Elagolix Reduces Menstrual and Non-Menstrual Endometriosis Pain, Phase 3 Studies Report

Elagolix Reduces Menstrual and Non-Menstrual Endometriosis Pain, Phase 3 Studies Report

Final data of two large Phase 3 trials of Abbvie’s elagolix published today again found that the treatment effectively reduced pain in women with endometriosis. The findings support a New Drug Application with the U.S. Food and Drug Administration, which the company plans to file later this year.

In addition, AbbVie presented additional data on elagolix, including secondary efficacy data from the two trials, at the 13th World Congress on Endometriosis being held through May 20 in Vancouver, Canada. Although data collectively supports the drug as a treatment for endometriosis, the meeting presentations also highlighted some important side effects of the treatment.

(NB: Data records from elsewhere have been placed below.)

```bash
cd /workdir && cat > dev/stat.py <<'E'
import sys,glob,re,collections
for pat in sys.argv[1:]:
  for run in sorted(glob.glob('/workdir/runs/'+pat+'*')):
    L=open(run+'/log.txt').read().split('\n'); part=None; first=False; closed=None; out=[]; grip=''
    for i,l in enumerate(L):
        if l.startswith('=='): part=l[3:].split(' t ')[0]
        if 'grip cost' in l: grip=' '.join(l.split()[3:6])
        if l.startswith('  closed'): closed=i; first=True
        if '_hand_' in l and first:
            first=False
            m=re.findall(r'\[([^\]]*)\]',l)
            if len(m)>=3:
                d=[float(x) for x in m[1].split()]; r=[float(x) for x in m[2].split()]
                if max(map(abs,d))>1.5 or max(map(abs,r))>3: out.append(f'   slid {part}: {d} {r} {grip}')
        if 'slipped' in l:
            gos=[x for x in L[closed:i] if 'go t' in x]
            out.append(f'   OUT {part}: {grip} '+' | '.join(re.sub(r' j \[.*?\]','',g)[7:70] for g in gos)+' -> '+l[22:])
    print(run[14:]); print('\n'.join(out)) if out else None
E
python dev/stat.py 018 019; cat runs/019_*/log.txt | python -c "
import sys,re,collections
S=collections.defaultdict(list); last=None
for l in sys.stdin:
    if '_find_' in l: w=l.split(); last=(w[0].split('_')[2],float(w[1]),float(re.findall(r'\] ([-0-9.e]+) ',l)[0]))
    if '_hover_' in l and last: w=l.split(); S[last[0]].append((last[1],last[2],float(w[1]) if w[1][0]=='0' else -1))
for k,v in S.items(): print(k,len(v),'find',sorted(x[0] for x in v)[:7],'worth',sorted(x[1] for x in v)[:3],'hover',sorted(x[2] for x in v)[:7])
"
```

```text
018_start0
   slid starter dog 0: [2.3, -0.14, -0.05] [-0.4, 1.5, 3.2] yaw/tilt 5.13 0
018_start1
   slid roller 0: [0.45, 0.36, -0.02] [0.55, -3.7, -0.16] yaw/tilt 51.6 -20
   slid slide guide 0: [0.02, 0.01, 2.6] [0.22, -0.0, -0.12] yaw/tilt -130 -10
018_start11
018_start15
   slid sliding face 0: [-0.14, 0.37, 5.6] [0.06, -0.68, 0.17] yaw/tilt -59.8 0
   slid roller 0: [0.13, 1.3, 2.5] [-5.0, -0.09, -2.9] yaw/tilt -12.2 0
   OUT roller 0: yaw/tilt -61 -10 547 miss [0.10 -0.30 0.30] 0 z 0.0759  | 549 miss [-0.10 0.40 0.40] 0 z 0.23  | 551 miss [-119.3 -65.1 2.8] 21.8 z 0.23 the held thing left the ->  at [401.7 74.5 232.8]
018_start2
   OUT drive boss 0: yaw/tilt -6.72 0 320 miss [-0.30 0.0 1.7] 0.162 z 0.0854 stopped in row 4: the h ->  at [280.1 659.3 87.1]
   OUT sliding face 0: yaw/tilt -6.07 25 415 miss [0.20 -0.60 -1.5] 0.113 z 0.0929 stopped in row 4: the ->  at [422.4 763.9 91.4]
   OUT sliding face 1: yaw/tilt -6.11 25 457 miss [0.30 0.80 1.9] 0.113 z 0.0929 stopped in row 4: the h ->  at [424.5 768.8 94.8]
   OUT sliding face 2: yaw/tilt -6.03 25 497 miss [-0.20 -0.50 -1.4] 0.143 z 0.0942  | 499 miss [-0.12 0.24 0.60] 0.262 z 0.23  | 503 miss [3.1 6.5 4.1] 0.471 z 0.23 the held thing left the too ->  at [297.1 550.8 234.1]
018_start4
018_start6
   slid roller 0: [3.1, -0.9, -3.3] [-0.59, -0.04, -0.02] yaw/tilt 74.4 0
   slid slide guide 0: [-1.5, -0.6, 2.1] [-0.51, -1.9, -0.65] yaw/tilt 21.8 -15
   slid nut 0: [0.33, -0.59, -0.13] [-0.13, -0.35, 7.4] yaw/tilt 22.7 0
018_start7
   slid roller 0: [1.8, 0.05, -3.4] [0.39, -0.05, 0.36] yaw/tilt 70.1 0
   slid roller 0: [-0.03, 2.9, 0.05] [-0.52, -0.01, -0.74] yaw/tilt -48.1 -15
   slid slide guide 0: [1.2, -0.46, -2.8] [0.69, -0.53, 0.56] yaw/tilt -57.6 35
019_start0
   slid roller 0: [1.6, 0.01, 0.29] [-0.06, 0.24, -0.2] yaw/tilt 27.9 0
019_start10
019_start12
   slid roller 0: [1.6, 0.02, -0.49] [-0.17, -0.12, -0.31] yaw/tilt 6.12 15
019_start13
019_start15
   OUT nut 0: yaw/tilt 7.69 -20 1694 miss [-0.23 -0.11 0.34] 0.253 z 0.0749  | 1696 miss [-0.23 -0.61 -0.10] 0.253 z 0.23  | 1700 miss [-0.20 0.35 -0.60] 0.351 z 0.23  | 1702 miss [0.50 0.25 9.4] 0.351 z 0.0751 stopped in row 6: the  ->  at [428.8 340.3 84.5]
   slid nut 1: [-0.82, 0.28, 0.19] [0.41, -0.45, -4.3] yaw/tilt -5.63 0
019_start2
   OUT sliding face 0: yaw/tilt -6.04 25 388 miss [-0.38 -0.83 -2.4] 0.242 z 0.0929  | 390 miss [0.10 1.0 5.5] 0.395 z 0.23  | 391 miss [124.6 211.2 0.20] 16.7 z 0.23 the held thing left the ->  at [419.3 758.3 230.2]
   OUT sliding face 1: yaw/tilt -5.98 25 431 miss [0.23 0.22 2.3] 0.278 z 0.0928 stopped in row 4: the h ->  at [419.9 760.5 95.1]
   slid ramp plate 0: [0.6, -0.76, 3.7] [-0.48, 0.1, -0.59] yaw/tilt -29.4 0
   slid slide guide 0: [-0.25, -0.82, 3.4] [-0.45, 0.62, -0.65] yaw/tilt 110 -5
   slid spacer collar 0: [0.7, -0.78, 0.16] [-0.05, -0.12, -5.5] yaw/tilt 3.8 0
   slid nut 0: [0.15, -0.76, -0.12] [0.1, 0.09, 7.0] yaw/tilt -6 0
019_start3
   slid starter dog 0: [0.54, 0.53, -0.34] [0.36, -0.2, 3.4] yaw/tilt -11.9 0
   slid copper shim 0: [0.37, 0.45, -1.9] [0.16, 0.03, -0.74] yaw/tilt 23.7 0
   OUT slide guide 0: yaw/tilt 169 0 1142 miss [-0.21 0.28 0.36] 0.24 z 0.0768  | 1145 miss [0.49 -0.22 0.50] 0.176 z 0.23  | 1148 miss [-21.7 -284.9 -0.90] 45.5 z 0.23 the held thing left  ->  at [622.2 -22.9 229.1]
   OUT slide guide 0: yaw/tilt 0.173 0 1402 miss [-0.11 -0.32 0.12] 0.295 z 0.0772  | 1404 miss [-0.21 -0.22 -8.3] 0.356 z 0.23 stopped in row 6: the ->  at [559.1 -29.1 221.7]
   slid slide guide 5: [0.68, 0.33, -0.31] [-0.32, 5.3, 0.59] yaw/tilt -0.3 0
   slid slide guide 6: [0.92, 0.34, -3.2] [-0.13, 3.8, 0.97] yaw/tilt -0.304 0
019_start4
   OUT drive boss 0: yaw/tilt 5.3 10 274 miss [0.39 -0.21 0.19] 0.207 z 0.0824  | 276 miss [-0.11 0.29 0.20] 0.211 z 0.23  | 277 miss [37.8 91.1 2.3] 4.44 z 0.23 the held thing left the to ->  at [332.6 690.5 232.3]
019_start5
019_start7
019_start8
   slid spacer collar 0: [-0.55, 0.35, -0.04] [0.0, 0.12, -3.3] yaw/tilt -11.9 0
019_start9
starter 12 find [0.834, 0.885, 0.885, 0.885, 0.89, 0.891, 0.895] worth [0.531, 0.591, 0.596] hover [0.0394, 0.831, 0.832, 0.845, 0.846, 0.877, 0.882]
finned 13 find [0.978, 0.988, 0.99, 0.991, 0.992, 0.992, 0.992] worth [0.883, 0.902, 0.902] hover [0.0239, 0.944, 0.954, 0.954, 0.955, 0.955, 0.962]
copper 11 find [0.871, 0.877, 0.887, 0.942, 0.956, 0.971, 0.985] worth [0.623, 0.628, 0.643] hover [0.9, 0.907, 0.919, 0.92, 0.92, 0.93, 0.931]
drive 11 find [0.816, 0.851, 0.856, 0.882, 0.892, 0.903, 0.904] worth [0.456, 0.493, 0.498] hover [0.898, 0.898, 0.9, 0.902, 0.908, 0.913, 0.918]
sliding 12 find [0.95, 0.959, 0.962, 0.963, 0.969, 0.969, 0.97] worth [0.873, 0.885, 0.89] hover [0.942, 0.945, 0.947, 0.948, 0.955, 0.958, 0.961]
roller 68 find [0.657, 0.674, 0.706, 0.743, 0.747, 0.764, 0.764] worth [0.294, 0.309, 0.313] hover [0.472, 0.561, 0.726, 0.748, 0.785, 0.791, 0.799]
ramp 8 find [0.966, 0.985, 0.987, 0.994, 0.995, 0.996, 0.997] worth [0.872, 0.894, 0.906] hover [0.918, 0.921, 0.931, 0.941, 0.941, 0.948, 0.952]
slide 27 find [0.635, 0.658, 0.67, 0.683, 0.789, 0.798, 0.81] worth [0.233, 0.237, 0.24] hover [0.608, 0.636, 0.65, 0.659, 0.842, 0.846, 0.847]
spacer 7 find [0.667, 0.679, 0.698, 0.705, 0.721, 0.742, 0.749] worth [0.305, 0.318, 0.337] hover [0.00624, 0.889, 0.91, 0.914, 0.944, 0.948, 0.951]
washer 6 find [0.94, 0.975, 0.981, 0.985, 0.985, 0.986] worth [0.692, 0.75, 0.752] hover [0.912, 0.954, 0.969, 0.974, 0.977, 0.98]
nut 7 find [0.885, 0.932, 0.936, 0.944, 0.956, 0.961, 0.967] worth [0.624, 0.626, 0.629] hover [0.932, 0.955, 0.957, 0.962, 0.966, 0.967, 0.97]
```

The two nearly identical Phase 3 trials (NCT01620528 and NCT01931670) focused both on menstrual and non-menstrual pain in women with endometriosis. The published report, Treatment of Endometriosis-Associated Pain with Elagolix, an Oral GnRH Antagonist,” which appeared today in the New England Journal of Medicine (NEJM), showed that about three out of four women treated with a higher elagolix dose experienced reduced menstrual pain.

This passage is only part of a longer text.